FA宣言後、既定路線通り巨人入りを決めた大竹。プロテクトの当落線上……いや、ほとんど確実にプロテクトされると誰もが思っていたなか、まさかの枠外となり、カープへ入団した一岡竜司。

当時は大竹流出を悲観するよりも、一岡獲得に歓喜しているファンが多かった。俺もその1人だった。開幕前には大竹よりも活躍するのでは? といった風潮もあった。気がする。

と書くと、年俸1億円10勝10敗の大竹をくさしているようだが、なにも大竹がカープにとって不要な選手だったというわけではない。その年のドラフトで本格派投手を補強できていた(3球団が競合した大瀬良! そして九里!)のが大きかった。野球好きの一つの習性として開幕前には新戦力をポジるというのもある。マエケンもいる。バリントンもいる。新戦力にも期待が持てる。大竹がいなくなってもどうにかなるだろう、である。

とにかく、一岡は大竹の喪失によるマイナス以上の期待をもってカープに迎え入れられ、応援され続けた。要因は年齢と二軍成績の良さか。ただ、それに加えてカープファン好みの「ひたむきさ」があったからなんじゃないか、と俺はいま振り返る。

移籍直前まで巨人で少しでも戦力になろうと海外リーグに挑戦していたし、プロテクト漏れには涙も流したという。カープに移籍してからは試合で嫌な顔ひとつせず、淡々と腕を振る。怪我を抱えながらも投げ込みを欠かさない……。

「派手にしようとしても、僕は派手にならないですから。いつ野球人生が終わるか分からない。だから1試合1試合に全力を尽くすんです」

https://number.bunshun.jp/articles/-/828460?page=5

引退会見で問われた「最も印象に残っているマウンド」について、移籍直後の紅白戦と答えていたのにも通じる一岡の野球観だ。

専門学校卒業後、大学・社会人から声はかからず、プロ入り後は人的補償の駒になる。
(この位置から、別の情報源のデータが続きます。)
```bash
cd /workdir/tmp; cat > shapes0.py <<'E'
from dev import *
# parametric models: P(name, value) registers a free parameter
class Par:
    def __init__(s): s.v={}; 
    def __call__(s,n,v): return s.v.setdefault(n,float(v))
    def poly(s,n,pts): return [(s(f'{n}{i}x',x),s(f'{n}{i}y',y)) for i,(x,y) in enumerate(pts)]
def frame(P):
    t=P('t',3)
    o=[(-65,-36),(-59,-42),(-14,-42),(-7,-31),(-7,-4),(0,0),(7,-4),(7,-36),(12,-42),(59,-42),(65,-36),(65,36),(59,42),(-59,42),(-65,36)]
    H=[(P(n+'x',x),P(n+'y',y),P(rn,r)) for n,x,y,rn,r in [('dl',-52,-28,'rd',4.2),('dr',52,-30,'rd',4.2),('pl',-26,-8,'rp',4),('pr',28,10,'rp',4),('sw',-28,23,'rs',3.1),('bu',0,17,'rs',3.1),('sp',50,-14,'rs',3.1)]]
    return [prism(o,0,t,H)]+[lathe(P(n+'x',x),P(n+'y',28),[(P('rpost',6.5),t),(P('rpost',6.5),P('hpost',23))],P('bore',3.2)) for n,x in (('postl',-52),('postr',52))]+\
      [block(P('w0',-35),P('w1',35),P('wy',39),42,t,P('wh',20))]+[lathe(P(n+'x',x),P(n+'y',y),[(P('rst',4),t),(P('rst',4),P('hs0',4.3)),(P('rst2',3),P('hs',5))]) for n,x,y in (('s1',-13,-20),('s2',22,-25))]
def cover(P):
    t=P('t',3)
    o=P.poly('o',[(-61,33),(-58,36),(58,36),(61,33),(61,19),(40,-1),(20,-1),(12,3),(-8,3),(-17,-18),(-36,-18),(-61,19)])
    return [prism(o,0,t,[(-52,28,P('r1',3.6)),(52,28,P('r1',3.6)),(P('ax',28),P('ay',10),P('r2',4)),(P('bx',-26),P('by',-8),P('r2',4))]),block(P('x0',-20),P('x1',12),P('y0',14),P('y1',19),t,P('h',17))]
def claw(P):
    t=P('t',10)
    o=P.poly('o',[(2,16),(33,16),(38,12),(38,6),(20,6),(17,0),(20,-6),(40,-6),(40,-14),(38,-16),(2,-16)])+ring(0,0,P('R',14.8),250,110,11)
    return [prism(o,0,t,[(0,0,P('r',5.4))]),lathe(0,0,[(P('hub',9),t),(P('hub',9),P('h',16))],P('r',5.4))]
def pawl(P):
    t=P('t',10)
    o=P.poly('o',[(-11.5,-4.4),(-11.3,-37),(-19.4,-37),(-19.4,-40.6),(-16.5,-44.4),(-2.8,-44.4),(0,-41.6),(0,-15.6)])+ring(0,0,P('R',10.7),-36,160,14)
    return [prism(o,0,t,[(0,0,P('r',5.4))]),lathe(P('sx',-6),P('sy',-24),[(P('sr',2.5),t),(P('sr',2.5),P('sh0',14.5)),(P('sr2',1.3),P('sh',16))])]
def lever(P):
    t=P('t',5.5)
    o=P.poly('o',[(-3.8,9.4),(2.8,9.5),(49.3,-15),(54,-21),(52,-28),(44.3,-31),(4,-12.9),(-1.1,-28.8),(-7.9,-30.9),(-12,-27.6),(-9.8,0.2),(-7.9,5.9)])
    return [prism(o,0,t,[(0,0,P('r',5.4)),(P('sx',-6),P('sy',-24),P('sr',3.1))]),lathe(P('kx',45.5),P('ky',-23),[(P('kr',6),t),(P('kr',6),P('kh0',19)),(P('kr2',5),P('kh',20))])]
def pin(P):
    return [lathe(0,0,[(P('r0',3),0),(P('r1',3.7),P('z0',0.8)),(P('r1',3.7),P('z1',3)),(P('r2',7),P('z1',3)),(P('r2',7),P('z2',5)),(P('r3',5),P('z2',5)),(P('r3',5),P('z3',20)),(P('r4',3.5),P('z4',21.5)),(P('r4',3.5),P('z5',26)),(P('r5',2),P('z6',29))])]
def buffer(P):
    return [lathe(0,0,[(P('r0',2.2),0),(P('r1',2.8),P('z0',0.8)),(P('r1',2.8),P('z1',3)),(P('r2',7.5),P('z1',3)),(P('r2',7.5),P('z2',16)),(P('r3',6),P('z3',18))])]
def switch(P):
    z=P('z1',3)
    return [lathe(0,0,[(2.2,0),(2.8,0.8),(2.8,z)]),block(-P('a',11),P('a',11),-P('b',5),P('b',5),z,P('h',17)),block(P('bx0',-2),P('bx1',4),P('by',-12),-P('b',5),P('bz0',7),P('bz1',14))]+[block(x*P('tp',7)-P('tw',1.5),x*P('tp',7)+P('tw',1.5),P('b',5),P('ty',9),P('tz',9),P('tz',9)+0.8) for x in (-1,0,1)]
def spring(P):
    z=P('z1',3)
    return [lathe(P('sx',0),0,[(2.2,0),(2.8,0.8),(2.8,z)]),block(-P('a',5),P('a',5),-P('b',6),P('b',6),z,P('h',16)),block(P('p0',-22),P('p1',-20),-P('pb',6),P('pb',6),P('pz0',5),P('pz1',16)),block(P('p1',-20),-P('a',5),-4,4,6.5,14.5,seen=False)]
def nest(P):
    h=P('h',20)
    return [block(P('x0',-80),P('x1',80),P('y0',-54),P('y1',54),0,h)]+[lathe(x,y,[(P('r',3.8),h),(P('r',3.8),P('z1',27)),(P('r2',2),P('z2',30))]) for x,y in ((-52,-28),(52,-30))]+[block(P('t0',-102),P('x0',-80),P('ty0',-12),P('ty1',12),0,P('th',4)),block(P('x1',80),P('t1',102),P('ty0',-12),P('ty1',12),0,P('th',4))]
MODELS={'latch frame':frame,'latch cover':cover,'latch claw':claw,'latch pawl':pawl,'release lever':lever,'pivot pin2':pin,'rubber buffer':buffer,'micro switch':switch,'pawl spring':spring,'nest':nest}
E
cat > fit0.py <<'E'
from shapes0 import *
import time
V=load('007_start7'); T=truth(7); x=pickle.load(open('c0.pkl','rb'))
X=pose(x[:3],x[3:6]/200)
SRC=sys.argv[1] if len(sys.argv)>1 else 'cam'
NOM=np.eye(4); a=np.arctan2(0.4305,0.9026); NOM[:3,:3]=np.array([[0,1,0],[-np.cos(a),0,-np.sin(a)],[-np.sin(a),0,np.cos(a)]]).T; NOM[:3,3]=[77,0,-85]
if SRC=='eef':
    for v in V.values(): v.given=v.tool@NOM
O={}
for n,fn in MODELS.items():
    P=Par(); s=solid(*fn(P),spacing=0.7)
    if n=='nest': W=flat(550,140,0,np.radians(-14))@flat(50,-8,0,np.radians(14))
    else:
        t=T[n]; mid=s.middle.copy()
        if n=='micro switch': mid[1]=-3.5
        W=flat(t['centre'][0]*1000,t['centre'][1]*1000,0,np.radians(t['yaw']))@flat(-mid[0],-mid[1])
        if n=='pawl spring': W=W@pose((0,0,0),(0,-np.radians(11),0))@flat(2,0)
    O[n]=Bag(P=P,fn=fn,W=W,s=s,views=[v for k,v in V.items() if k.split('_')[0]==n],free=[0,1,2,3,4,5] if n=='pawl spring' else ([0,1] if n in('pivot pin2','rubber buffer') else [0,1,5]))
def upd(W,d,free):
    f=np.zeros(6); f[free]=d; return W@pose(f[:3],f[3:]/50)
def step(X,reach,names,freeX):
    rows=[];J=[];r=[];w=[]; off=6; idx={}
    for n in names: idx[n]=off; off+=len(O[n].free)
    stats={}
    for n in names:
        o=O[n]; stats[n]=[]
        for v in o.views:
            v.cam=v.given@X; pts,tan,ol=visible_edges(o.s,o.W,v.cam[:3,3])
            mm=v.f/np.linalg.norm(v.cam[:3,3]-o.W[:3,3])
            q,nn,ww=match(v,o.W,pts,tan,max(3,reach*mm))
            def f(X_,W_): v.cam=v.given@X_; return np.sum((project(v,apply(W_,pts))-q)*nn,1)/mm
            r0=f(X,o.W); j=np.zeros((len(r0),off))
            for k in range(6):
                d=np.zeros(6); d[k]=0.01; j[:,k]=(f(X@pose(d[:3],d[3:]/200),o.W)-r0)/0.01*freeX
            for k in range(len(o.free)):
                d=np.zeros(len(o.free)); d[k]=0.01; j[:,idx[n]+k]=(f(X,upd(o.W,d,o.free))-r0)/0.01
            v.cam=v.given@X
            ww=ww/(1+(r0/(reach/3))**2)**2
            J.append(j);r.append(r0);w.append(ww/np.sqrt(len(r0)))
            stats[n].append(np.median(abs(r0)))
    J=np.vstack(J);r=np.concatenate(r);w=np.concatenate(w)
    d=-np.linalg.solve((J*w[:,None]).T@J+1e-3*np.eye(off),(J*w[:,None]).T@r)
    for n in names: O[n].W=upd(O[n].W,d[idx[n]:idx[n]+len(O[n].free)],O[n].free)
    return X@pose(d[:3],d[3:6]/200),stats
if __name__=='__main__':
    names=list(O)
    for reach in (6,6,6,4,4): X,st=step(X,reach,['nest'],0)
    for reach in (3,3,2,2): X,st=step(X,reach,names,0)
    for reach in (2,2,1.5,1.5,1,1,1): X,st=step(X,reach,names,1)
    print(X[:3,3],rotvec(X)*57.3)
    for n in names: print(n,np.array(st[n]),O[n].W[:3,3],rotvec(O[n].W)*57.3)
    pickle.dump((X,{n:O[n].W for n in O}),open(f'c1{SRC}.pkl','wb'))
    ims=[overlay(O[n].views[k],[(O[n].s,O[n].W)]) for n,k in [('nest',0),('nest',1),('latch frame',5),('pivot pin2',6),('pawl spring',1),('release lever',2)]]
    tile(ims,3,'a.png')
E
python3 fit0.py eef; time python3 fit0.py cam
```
非エリートの道を歩み続けた一岡。

ピンチを切り抜けても、吼えたりすることはほとんどなく、「ああよかった」といった表情を見せる一岡。

カープファンとしては頼もしさしか感じていなかった全盛期の投球の裏で、いつも一岡は背水の陣に立っている思いだったわけだ。

10月1日、新井監督はシーズン2位確保に向けて負けられない一戦に、今シーズン一軍で登板していない一岡を起用すると明言した。

それでいい、それがいい。俺はそう思う。

背水の陣がかかっていない試合で一岡はどんな投球を見せるのか。どんなときにも粛々と持ち場を守り続けたひたむきな男は今日の登板にも、いつもと変わらない姿を見せてくれるんじゃなかろうか。